Judgment affirmed. All the Justices concur except Sears, J., who concurs specially.
DECIDED MAY 4, 1998.
As correctly stated by the majority, our case law has consistently held that testimony that merely refers to a defendant by his or her street name or nickname does not automatically suggest bad character. However, I believe it is possible for a street name to be so closely linked with the circumstances of a crime that it may, when recited in the jury's presence, tend to suggest the defendant's bad reputation or propensity to commit specific criminal acts.
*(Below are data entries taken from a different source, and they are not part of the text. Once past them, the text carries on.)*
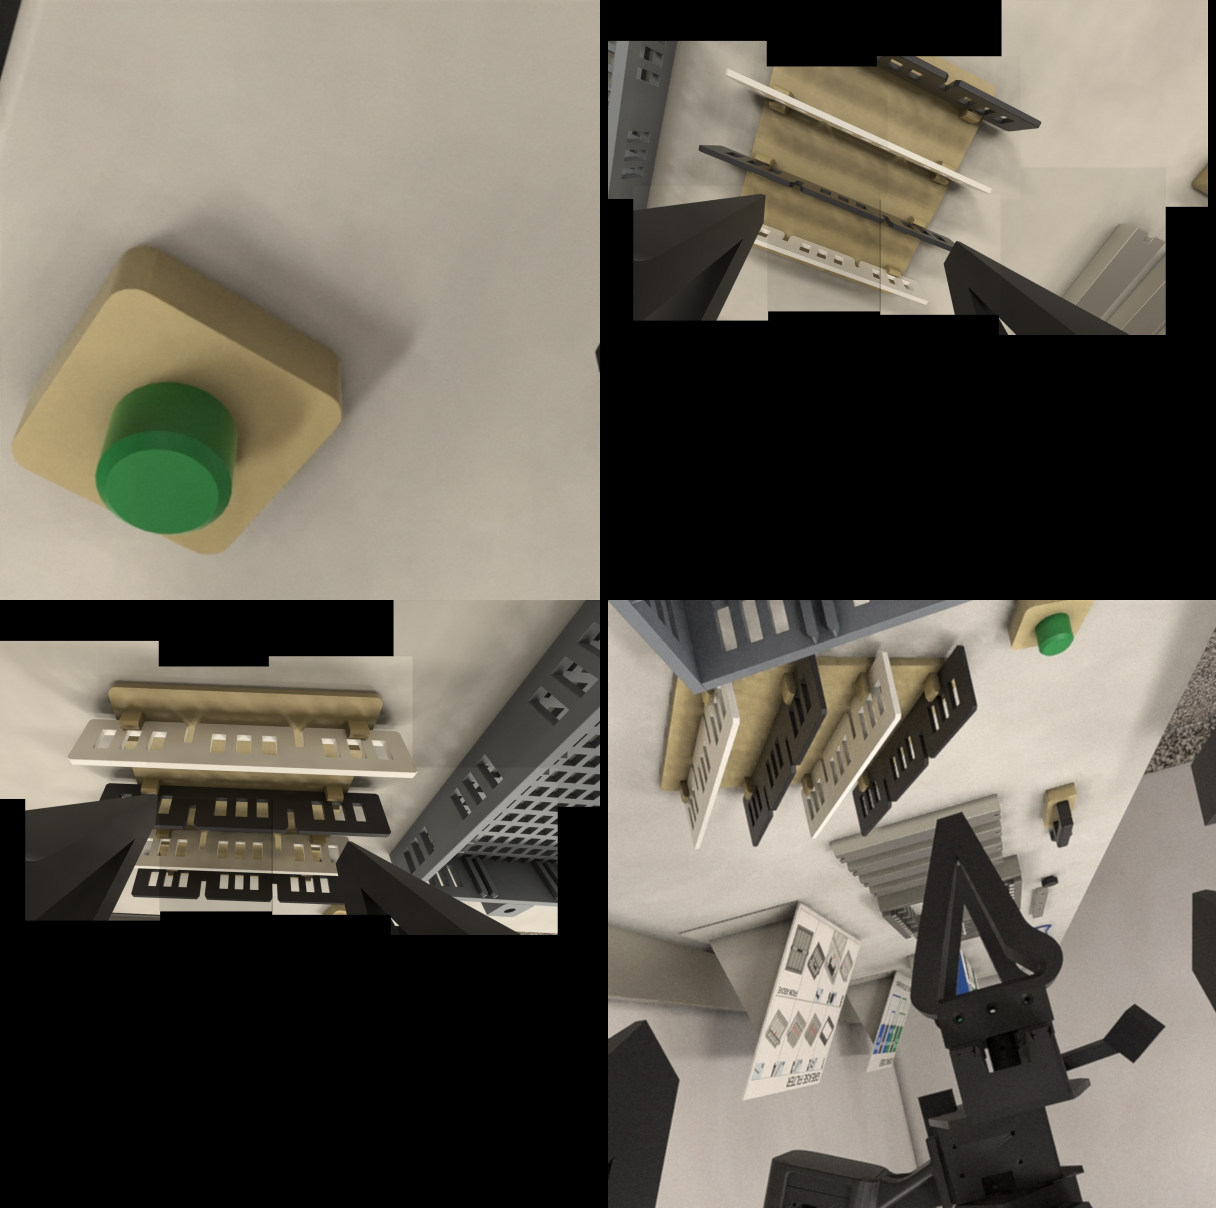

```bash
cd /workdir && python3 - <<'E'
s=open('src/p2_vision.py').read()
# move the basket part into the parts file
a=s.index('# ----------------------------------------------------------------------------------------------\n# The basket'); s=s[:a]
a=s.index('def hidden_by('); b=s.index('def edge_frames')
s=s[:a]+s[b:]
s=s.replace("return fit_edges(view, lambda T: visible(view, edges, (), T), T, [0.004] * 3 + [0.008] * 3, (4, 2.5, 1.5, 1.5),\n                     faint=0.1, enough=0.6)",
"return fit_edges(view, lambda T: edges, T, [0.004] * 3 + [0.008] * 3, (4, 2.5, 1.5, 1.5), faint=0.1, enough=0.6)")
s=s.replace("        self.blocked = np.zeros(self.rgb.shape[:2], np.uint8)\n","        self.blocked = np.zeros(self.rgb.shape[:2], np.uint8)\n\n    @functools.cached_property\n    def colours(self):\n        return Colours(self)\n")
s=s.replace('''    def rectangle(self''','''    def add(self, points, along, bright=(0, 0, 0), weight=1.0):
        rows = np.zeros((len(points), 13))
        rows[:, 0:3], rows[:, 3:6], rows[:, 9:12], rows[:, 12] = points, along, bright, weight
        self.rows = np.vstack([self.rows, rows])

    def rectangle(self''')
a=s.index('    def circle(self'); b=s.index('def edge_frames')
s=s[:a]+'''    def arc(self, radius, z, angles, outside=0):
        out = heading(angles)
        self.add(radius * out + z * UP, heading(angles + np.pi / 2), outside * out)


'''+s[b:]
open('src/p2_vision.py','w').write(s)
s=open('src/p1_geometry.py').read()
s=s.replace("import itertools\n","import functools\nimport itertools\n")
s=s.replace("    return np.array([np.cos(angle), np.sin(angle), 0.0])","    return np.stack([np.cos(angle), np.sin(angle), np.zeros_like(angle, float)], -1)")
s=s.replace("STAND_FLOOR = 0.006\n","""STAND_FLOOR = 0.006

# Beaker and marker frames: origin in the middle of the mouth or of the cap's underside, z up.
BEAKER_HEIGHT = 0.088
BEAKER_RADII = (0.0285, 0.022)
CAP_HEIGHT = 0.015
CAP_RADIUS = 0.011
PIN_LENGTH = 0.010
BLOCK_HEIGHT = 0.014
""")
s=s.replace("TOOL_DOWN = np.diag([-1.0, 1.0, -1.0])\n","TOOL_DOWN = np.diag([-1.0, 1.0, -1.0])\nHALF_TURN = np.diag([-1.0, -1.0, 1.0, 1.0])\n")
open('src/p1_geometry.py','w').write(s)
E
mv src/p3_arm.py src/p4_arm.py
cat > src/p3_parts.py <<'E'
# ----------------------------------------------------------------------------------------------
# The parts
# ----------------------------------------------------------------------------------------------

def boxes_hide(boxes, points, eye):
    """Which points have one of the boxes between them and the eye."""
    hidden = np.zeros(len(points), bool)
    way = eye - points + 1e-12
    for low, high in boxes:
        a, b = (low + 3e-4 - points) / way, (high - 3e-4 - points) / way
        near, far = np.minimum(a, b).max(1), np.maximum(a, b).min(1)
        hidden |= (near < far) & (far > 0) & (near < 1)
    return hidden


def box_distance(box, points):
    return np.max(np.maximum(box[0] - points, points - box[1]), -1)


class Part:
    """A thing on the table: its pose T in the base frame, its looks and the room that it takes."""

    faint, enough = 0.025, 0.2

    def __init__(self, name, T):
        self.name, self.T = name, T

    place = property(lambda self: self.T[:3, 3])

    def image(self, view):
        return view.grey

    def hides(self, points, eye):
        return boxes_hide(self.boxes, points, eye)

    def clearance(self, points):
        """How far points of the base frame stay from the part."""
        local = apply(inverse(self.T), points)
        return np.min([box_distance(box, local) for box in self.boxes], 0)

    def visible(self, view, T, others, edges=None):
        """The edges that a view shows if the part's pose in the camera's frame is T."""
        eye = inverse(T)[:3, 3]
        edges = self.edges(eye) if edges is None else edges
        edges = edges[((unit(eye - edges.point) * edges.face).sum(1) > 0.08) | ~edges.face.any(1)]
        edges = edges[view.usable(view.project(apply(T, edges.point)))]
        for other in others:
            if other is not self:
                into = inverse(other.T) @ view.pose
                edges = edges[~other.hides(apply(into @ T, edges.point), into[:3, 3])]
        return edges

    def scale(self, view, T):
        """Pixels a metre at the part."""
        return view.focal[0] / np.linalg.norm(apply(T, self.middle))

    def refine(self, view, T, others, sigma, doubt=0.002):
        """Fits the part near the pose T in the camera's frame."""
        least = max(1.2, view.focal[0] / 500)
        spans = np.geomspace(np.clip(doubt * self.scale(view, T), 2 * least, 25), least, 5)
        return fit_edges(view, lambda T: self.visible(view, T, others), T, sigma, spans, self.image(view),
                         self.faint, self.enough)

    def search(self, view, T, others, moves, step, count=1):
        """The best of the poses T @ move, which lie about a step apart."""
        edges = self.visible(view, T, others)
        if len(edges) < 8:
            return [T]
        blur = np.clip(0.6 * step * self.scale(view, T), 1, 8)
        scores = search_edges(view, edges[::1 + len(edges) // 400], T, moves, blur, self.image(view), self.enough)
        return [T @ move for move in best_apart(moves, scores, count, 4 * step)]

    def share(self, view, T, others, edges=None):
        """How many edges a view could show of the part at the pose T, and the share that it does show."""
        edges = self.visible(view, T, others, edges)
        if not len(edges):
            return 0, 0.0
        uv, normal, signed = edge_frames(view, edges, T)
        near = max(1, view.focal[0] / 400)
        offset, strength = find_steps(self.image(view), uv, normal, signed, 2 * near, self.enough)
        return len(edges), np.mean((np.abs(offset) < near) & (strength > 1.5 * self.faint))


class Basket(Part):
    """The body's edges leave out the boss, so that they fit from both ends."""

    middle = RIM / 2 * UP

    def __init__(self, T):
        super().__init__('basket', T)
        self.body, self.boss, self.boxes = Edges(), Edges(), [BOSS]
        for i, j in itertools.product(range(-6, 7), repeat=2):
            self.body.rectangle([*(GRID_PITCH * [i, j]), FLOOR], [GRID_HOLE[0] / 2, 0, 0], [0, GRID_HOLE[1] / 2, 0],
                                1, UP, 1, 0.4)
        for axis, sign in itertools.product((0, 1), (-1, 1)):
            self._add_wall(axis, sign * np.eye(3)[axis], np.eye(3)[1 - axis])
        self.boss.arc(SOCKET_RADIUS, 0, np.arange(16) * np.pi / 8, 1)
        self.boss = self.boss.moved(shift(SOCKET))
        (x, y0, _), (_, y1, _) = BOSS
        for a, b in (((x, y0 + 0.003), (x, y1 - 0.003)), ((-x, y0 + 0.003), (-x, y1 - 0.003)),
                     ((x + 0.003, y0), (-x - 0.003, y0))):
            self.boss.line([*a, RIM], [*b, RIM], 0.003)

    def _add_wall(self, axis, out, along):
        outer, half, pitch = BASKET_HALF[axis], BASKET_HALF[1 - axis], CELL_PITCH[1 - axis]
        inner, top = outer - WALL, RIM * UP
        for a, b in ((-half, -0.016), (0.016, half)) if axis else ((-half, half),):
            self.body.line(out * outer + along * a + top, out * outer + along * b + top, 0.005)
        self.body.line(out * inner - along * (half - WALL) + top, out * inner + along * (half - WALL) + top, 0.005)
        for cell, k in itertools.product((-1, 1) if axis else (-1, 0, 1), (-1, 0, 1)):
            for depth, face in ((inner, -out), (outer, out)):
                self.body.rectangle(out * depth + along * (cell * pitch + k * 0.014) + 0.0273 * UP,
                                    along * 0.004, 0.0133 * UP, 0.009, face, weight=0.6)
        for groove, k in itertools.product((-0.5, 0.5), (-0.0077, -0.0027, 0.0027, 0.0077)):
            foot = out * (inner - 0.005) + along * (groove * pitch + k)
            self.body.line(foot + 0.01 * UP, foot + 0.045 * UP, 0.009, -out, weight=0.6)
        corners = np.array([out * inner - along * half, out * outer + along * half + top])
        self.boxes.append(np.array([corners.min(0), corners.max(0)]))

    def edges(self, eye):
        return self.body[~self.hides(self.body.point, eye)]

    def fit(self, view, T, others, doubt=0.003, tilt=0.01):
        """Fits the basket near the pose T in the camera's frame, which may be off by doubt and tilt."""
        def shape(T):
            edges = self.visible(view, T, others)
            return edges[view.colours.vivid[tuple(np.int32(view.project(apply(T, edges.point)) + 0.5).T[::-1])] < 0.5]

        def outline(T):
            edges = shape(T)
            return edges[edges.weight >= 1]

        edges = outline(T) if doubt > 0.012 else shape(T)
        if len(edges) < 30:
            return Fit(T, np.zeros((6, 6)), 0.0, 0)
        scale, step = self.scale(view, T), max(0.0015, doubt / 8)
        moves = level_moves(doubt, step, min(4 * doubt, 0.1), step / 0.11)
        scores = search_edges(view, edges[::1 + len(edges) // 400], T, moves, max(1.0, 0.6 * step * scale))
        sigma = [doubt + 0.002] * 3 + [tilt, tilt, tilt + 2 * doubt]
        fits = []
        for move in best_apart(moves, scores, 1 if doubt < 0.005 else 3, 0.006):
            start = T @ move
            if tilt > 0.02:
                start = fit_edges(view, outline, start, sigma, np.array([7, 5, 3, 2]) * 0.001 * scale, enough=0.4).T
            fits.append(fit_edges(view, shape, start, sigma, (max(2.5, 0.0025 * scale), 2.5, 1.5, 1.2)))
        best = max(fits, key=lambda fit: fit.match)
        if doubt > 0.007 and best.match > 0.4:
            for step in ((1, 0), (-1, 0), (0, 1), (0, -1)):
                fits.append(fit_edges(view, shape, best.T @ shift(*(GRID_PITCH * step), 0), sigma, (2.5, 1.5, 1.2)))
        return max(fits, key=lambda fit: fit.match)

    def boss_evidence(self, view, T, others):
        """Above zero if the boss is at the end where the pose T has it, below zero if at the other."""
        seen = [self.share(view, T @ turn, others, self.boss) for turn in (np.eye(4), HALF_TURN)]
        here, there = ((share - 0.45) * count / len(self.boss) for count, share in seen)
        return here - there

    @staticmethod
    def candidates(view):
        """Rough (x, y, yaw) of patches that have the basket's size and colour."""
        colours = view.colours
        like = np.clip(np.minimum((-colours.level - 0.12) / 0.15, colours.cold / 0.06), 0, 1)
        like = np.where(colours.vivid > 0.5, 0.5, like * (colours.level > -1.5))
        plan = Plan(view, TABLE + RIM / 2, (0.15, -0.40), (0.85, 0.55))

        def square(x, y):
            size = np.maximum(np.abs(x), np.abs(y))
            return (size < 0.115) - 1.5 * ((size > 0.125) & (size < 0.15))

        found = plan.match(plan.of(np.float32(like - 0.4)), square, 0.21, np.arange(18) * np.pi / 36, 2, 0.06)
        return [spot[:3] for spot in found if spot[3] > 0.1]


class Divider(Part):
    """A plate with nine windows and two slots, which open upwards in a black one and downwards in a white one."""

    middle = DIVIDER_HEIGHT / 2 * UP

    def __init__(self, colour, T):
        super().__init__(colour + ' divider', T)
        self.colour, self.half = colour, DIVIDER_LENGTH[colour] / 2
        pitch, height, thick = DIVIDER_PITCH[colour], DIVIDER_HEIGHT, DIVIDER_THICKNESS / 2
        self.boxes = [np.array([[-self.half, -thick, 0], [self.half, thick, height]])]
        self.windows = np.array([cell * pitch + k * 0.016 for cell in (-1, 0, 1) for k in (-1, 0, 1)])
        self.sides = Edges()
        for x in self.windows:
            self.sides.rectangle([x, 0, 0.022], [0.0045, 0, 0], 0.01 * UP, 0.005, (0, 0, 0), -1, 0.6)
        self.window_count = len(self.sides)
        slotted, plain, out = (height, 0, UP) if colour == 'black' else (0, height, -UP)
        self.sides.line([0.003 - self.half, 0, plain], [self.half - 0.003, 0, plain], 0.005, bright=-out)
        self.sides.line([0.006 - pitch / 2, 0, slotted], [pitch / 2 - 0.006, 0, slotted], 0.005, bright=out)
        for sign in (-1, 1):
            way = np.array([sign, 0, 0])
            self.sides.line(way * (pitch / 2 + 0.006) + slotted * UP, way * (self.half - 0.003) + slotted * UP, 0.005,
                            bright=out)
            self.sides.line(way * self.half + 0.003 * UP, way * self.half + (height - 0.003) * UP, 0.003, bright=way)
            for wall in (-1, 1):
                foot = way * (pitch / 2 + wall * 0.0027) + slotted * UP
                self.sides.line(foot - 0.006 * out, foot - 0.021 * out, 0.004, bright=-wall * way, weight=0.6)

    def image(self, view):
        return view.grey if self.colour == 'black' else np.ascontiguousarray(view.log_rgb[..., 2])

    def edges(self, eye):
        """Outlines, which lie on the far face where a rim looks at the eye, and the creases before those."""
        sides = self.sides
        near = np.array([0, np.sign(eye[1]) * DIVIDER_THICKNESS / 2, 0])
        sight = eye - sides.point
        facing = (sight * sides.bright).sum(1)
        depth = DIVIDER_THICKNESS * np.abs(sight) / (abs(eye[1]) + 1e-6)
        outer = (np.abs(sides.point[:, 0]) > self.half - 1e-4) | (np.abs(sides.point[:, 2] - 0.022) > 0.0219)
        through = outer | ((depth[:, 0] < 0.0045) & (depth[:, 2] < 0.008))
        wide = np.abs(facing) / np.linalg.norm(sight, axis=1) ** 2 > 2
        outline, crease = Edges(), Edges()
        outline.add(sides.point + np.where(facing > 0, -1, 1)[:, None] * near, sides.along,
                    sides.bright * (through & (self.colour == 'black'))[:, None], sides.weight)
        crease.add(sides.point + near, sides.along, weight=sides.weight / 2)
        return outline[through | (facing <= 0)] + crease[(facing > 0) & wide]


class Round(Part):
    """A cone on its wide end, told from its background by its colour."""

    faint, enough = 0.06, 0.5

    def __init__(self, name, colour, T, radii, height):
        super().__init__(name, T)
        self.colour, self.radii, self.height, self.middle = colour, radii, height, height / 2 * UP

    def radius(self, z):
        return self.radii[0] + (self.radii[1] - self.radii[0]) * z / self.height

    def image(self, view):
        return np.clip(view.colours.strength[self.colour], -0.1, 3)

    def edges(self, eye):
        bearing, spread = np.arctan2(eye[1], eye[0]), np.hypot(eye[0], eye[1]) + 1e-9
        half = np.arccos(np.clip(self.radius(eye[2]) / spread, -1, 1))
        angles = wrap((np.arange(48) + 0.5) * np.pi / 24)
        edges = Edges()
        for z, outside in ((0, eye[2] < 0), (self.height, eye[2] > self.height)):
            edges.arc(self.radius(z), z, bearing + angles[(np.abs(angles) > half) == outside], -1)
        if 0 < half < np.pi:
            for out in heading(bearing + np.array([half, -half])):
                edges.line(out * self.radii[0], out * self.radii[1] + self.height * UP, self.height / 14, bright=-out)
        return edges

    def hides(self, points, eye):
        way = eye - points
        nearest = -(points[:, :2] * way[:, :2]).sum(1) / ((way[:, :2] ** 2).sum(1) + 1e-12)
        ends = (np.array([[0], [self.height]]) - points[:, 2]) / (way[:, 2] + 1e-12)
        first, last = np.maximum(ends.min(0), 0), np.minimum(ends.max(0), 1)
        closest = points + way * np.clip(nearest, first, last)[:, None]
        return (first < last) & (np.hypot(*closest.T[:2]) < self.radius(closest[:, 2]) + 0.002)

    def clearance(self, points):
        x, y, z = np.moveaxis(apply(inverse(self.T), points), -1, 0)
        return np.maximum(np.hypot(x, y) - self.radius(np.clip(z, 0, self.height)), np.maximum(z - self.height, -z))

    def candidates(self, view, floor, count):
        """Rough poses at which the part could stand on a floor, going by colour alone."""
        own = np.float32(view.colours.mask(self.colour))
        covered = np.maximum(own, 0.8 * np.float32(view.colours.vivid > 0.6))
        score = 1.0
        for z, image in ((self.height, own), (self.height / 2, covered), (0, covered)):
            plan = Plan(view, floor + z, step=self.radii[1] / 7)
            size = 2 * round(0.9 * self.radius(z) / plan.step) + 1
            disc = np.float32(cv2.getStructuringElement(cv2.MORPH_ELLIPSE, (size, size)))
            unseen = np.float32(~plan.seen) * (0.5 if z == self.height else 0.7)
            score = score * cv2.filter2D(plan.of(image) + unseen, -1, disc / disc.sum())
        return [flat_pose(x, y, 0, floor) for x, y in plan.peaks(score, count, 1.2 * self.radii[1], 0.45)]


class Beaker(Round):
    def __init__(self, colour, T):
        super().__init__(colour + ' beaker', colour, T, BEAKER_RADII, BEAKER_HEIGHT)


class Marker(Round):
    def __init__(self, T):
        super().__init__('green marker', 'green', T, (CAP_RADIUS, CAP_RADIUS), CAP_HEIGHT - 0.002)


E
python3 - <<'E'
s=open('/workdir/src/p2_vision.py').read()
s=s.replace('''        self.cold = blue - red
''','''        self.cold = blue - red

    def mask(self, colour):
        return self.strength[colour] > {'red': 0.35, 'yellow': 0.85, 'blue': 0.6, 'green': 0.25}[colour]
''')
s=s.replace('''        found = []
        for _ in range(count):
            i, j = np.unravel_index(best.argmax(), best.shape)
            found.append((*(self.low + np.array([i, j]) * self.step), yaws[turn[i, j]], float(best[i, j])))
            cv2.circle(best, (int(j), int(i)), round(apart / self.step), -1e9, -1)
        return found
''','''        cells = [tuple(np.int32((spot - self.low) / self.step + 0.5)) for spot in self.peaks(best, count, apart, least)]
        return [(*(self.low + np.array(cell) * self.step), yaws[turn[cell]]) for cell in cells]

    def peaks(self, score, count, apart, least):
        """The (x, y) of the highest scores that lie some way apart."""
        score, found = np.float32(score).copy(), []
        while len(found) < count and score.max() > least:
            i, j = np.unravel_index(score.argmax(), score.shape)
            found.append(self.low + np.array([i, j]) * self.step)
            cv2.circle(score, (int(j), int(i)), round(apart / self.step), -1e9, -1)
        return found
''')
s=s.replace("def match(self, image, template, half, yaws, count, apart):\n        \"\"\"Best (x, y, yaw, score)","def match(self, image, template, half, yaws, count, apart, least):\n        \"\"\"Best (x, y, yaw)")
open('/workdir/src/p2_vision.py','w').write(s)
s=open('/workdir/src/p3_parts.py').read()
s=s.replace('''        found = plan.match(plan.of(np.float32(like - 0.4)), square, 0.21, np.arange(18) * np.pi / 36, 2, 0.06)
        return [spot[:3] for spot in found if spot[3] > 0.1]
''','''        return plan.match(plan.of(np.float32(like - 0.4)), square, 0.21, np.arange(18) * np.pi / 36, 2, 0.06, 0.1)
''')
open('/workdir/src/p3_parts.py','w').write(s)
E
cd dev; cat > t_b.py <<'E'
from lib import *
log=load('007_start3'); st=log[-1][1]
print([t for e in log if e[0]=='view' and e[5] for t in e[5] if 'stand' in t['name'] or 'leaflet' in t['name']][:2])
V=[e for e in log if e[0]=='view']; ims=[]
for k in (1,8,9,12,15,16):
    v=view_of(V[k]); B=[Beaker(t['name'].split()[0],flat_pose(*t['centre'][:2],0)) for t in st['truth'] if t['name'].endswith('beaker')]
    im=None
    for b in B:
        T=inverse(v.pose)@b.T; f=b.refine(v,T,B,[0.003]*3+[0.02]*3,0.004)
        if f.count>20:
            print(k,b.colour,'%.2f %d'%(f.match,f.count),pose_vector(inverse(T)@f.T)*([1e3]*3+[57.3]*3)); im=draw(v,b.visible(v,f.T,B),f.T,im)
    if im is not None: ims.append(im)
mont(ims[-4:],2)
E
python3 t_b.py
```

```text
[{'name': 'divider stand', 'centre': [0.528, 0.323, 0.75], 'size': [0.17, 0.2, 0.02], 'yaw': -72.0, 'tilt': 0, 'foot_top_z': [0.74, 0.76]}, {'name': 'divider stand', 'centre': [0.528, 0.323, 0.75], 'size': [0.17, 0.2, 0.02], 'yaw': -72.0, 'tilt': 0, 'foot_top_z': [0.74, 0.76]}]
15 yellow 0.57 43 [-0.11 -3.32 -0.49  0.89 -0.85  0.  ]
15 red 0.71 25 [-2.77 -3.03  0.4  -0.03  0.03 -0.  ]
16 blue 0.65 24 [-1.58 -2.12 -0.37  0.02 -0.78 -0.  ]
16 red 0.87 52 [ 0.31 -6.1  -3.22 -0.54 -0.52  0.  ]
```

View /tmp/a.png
In those situations, I believe that trial courts should consider whether the probative value associated with recitation of the street name in the jury's presence is outweighed by the prejudicial impact of the jury's hearing the defendant referred to by a nickname that explicitly suggests guilt.
See Riley v. State, 268 Ga. 640 ( 491 S.E.2d 802) (1997); Gresham v. State, 265 Ga. 730, 732 ( 462 S.E.2d 370) (1995).
I draw no conclusions, however, regarding whether the trial court in this case erred by not making this determination, because I believe that even if such error did occur, it was outweighed by the overwhelming evidence of appellant's guilt.